It was a very ordinary night in September in 2011 and I was driving home from work at about 10 p.m. I was working in insurance and had worked overtime that day due to a hurricane. I had nothing to do at home so I figured, “Why not make the extra money?”
There were no little kids at home waiting for me. My dogs were there. My husband was there, but overall no one needed me there.
It had been just over three months since we buried our stillborn son and even though I was driving home on a road I knew well, I was still so very lost.
I told myself that this would be the day. This would be the first day I didn’t go to the cemetery. You see, I went every day. With the exception of a weekend we spent at the beach in an attempt to get away, I had been every day since we buried him.
You could say it was obsessive. I was very afraid that if I didn’t go, I would forget him. I felt like it was the only thing I could do for him as a parent. I could show up. That’s it. So every day, I went.
When I started working full time a month earlier, I started going after work. But now it was late at night. Was it even open? Would it be creepy?
“You can do this,” I told myself. “You don’t have to go. You can just go home.”
But, as I came up to the highway, I veered onto it and made the short drive to the cemetery.
It was actually beautiful at night in the baby section. Loved ones leave solar-powered, garden lights as a nightlights for the babies and children buried there. The lights dotted that section of the cemetery like Christmas lights on an evergreen.

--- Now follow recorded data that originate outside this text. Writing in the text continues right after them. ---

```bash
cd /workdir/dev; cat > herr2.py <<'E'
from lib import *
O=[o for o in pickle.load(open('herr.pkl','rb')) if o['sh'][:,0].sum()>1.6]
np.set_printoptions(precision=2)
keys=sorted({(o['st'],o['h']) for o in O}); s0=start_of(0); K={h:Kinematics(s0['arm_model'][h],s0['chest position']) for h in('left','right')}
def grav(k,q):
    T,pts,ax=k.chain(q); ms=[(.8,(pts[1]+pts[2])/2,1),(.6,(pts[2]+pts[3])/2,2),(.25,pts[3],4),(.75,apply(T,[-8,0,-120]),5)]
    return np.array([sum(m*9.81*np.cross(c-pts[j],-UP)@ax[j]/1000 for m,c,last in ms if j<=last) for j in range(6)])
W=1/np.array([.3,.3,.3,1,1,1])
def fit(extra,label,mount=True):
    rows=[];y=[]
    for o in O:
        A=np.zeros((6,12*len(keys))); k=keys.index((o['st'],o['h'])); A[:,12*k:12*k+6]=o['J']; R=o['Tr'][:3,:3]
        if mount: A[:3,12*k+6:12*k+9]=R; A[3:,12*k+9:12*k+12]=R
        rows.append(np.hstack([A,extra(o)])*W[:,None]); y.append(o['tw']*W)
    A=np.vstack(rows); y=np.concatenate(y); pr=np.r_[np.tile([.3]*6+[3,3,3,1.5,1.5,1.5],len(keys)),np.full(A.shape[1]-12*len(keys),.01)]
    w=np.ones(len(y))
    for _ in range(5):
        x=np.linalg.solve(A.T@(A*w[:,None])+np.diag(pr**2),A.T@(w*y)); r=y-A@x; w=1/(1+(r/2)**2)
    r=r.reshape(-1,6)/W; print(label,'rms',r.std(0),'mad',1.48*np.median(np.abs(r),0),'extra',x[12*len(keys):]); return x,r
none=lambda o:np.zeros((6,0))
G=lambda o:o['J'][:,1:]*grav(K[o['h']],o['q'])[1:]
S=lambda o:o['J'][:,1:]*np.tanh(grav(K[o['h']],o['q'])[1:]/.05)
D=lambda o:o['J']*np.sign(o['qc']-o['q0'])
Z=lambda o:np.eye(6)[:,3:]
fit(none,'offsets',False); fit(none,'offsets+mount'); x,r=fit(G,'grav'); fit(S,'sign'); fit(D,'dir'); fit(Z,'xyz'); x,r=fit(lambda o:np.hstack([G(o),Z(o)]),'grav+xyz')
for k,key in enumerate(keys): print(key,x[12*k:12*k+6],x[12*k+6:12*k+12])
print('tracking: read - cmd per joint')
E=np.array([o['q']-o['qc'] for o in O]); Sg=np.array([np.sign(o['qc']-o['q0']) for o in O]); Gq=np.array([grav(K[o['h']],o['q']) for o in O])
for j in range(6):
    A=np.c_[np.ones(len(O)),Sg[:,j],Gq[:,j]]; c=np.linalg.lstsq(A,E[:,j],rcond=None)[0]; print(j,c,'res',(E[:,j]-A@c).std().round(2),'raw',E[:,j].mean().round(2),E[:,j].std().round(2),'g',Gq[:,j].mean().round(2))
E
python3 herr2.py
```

Beautiful as it was, that was the moment I knew I had to figure out how to stop going to the cemetery each day. I was in the cemetery, in the dark after 10 p.m. Who does that?
I actually don’t remember the first day I didn’t go. At the time it was so vitally important for me to take that step, that very tiny step, that I know it was a monumental day. I know it was a day filled with guilt and anguish as I consciously made a decision to move through my grief.
There are a lot of firsts you experience during the first year you lose your child. For me, the first moment I didn’t feel him move inside me, the first time I looked at what was left of my empty stomach, the first morning knowing we wouldn’t take a baby home, the first time you walk into your house after you say goodbye, the first time you walk into their room, the first week, the first month, the first holiday (every first holiday), the first trip to Target…You get the point.
Every experience you have brings new emotion to your grief, but it also helps you to live through it. Those firsts that happen just because they are a part of life are one thing. But those firsts where you have to make the decision to move are something completely different.
Those firsts, the ones that are your decision, are so important in the beginning because as much as they hurt, they are usually the ones that will help you learn to live again.
Over five years later and I’m still having firsts. They are few and far between now but they happen.
This year was the first year that I skipped the Walk To Remember, which is an annual walk coordinated by volunteers to remember babies that have been miscarried, stillborn or lost after they were born. It always happens in October since this month is National Pregnancy & Infant Loss Awareness Month and we have always attended.
This year my son was sick. He had a 102 temperature and I decided that it wouldn’t be in his best interest to take him out. It was the first time I didn’t go to the walk, which would have been our sixth.
It felt awful, but it was one of those conscious decisions that I made to move forward. I picked between my two kids and the one who needed me more won. It wasn’t the first time I had done that, but each time it happens I still feel horribly guilty and it weighs heavily on my heart.
There are so few things I can “do” for Alexander now. Going somewhere for him feels like the easiest thing to do. But, unlike after he first died, there are little kids waiting for me at home now. So this walk had to be the first one I missed.
One of my favorite quotes says, “Grief never ends, but it changes. It’s a passage, not a place to stay. Grief is not a sign of weakness, nor lack of faith. It is the price of love.”
More than five years later, I am no longer lost. I know which decisions I have to make in order to move forward. Today my firsts usually move me farther away from Alexander but they always reinforce how he now lives in my heart versus any action or event. That’s one place he will always stay and always be first.